Niebo pociemniało, spomiędzy smogu, mgły i chmur co jakiś
czas wychylał się chorobliwie żółty księżyc. Zerwał się nieprzyjemny, chłodny
wicher. Lampy zapaliły się, rzucając nikłe światło na betonowe chodniki.

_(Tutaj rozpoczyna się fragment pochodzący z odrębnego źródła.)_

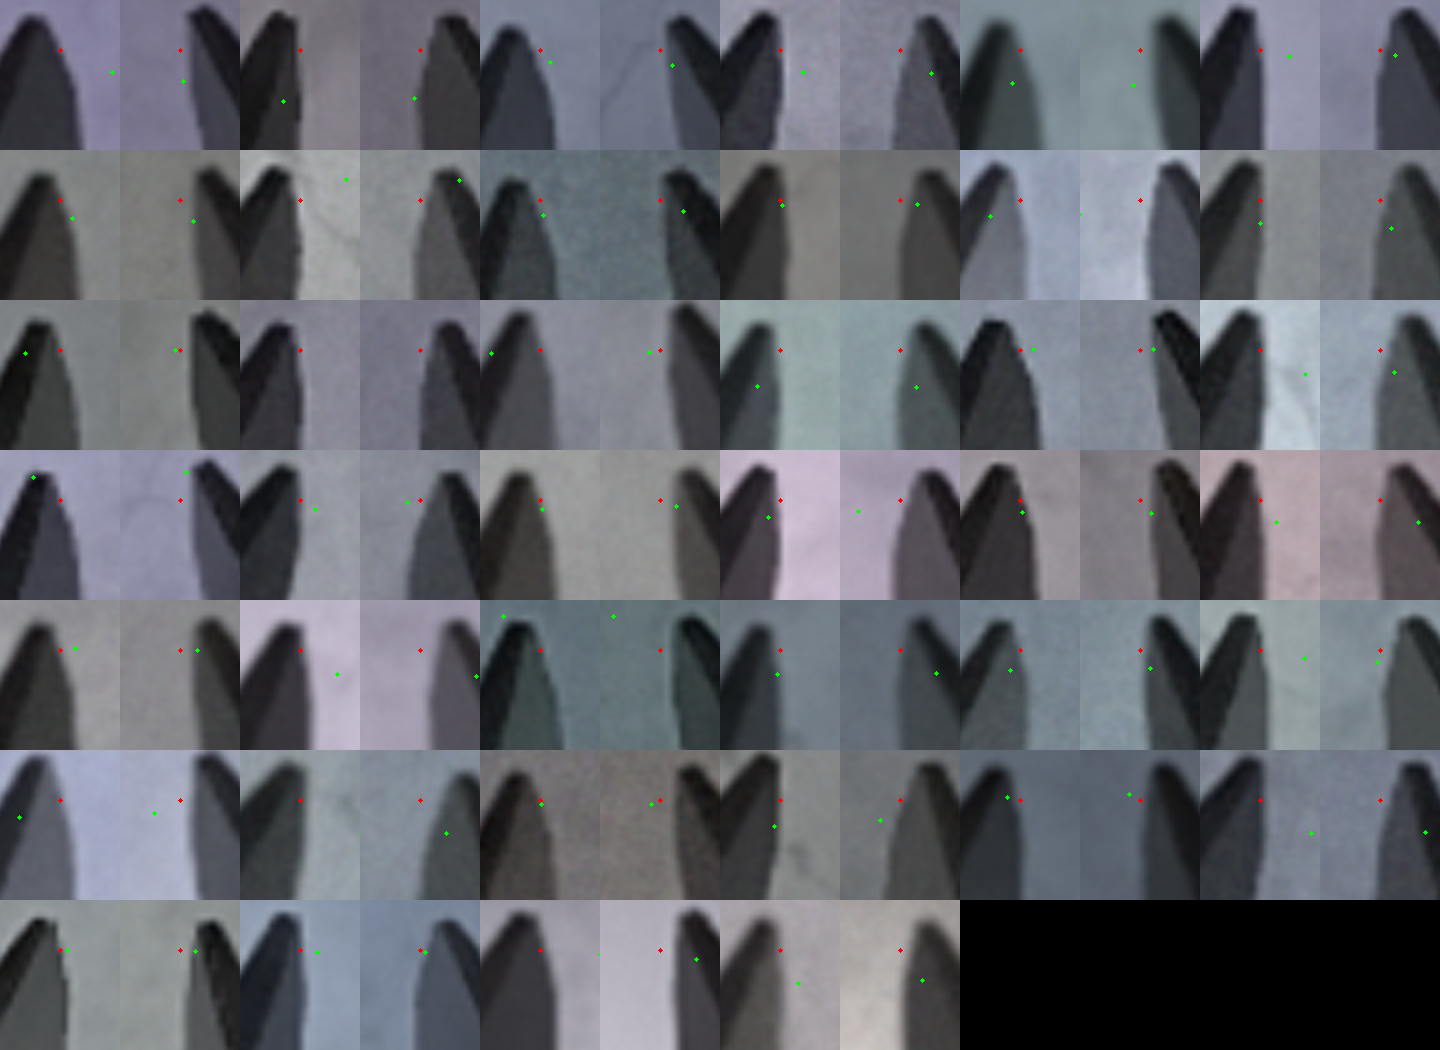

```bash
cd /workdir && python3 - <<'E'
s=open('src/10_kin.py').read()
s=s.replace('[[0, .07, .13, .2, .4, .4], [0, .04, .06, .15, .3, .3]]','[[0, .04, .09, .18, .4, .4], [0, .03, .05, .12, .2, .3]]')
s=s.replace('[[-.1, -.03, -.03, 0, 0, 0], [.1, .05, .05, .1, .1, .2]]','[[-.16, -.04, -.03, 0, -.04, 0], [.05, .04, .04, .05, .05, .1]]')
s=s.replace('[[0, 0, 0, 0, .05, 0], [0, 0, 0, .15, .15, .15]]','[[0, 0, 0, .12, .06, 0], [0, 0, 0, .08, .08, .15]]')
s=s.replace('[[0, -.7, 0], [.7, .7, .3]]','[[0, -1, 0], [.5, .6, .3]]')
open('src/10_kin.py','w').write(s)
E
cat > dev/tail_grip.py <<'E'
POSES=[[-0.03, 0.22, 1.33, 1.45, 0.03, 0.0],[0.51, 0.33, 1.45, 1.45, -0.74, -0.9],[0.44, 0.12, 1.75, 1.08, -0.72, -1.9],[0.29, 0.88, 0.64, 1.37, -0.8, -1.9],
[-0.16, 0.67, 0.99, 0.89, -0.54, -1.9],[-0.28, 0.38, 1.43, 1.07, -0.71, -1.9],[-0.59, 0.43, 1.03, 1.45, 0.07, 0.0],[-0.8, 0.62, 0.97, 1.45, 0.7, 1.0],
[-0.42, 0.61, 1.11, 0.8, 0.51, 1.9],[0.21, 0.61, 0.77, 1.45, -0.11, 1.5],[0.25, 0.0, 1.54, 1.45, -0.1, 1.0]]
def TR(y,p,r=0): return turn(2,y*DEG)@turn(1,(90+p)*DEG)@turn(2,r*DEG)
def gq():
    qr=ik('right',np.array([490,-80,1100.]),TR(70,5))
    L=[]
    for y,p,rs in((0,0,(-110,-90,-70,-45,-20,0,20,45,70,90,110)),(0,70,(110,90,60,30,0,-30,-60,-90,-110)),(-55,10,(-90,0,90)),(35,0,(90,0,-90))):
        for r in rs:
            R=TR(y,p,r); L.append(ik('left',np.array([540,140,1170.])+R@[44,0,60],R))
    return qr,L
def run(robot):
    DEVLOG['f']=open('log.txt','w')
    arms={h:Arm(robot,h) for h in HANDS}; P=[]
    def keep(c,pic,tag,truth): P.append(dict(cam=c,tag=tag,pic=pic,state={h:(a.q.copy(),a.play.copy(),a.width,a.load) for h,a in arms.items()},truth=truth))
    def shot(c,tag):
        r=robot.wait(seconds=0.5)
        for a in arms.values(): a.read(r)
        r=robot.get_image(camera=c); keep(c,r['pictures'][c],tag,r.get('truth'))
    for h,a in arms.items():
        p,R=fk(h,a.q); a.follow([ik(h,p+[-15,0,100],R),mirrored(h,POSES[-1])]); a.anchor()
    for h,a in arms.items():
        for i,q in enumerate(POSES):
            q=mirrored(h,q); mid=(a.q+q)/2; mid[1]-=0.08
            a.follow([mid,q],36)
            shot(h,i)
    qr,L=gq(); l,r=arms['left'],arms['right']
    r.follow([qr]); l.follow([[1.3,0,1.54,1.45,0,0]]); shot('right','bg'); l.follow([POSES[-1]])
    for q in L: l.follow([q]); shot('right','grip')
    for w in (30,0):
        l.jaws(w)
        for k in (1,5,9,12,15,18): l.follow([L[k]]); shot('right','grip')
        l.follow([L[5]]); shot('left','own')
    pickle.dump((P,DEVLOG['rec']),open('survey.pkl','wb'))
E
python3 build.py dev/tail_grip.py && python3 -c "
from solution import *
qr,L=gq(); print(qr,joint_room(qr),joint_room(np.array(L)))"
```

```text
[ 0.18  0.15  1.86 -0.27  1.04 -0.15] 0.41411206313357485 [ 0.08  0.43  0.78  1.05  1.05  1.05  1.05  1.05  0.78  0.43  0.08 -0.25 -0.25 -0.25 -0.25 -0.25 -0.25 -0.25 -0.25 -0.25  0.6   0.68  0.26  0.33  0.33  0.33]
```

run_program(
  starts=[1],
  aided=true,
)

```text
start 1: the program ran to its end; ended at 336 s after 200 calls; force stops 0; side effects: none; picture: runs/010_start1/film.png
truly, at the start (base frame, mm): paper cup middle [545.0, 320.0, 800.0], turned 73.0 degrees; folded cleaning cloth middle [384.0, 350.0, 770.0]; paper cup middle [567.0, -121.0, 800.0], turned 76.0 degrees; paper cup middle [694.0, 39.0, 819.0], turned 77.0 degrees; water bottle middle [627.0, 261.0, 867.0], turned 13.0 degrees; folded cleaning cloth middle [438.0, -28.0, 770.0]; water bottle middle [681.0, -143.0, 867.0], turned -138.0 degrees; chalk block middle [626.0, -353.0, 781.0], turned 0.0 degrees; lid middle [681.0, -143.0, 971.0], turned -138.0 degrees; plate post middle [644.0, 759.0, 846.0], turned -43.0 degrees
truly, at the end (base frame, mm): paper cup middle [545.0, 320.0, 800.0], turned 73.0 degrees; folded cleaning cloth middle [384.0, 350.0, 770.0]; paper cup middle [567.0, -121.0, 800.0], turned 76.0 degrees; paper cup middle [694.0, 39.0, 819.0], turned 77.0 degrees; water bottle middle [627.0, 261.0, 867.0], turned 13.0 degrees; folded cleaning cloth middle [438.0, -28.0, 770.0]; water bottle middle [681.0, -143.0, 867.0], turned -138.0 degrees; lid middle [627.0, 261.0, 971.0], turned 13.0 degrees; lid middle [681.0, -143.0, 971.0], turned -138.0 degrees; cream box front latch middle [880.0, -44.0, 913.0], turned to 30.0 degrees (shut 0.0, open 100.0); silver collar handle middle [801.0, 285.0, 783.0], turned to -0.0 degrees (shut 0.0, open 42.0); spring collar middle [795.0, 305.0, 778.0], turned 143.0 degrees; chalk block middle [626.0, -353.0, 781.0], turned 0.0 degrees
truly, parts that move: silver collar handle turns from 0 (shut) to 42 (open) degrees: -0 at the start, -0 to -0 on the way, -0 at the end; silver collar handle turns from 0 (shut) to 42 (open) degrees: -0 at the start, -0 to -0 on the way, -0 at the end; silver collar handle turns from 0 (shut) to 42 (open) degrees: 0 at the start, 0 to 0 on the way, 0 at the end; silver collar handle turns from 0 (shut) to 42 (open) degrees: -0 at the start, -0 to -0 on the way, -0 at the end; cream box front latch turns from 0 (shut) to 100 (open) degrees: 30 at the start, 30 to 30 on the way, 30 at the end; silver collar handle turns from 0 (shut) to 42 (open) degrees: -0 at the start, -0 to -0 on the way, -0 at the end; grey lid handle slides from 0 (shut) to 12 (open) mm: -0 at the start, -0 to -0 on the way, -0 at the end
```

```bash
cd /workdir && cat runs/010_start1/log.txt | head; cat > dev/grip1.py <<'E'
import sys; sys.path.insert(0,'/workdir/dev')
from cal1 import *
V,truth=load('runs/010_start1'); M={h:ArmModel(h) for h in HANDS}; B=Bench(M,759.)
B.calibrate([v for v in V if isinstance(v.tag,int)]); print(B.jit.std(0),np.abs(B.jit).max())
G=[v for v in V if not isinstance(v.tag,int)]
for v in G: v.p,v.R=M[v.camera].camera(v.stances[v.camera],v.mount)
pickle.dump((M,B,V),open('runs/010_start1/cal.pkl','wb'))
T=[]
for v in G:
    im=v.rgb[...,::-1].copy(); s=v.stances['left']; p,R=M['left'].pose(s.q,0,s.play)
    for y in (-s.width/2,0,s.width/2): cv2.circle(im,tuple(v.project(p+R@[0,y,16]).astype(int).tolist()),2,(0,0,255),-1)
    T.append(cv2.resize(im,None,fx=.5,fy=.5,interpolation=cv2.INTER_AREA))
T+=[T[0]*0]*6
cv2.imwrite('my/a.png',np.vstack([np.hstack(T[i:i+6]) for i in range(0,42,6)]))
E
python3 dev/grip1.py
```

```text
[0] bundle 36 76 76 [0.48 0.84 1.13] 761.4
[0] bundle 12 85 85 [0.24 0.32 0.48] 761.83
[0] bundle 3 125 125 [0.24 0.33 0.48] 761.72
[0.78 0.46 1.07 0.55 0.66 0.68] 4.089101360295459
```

- Wypadałoby coś ze sobą zrobić. – Westchnął w końcu Minho.
– Chodźmy coś zjeść.
Chłopacy przytaknęli i ruszyli za żabą. Ich nienajlepsze
humory poprawiły się natychmiast, gdy przed ich oczyma pojawiły się półmiski
wypełnione po brzegi jedzeniem. W krótkim czasie spustoszyli stół. Taemin, jako
maknae zespołu, został wysłany po piwo. Powrócił szybko, niosąc ze sobą
pokaźnych rozmiarów kufle.
- Ty jesteś za młody na picie Minnie. – Zdecydował Jonghyun
i zabrał młodszemu koledze napój sprzed nosa, wywołując tym samym falę
protestów ze strony pokrzywdzonego.
- Daj mu się napić. Przecież jest już dorosły, nic mu się
nie stanie. – Minho puścił oko do Minnie. Zadowolony Taemin wyszczerzył się w
podzięce do rapera i spojrzał wyzywająco na dinozaura. Ten podniósł ręce do
góry w geście poddania. Wszyscy zaczęli się śmiać.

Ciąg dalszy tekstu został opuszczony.